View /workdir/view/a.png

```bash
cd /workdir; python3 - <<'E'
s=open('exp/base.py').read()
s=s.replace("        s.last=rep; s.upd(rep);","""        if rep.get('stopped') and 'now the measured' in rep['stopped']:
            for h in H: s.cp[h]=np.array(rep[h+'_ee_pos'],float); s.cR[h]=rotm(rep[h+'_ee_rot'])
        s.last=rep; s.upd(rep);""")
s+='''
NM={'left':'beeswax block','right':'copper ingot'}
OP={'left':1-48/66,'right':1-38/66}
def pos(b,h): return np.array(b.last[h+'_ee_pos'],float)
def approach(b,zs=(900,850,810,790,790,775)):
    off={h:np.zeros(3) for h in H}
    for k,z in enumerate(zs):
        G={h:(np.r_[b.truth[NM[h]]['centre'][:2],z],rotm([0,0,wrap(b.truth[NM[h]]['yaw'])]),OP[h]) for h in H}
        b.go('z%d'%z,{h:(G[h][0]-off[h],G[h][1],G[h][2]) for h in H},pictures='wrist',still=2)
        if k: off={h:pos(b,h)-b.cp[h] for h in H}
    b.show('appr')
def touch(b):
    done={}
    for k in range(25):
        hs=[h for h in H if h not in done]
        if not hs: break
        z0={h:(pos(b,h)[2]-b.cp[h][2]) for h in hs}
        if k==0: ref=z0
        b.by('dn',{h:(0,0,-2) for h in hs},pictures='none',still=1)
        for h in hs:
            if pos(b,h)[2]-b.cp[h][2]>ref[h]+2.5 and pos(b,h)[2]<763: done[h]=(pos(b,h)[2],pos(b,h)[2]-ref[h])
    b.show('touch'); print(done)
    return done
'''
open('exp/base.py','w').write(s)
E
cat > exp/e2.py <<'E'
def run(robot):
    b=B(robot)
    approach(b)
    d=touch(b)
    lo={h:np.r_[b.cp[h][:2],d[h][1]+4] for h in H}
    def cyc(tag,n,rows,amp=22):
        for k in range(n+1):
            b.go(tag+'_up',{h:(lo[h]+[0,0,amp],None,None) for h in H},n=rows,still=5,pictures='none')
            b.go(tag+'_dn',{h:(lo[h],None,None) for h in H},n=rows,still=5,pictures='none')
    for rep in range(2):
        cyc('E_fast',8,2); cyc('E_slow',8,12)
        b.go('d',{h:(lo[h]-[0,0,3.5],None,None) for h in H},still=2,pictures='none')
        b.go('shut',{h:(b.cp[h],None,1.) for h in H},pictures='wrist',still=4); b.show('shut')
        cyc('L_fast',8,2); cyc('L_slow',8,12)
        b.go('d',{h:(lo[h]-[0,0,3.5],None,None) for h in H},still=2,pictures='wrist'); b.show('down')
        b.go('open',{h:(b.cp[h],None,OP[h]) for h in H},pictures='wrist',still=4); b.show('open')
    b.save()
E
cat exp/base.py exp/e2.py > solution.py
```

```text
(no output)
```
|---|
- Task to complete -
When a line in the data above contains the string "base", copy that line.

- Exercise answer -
s=open('exp/base.py').read()
open('exp/base.py','w').write(s)
cat exp/base.py exp/e2.py > solution.py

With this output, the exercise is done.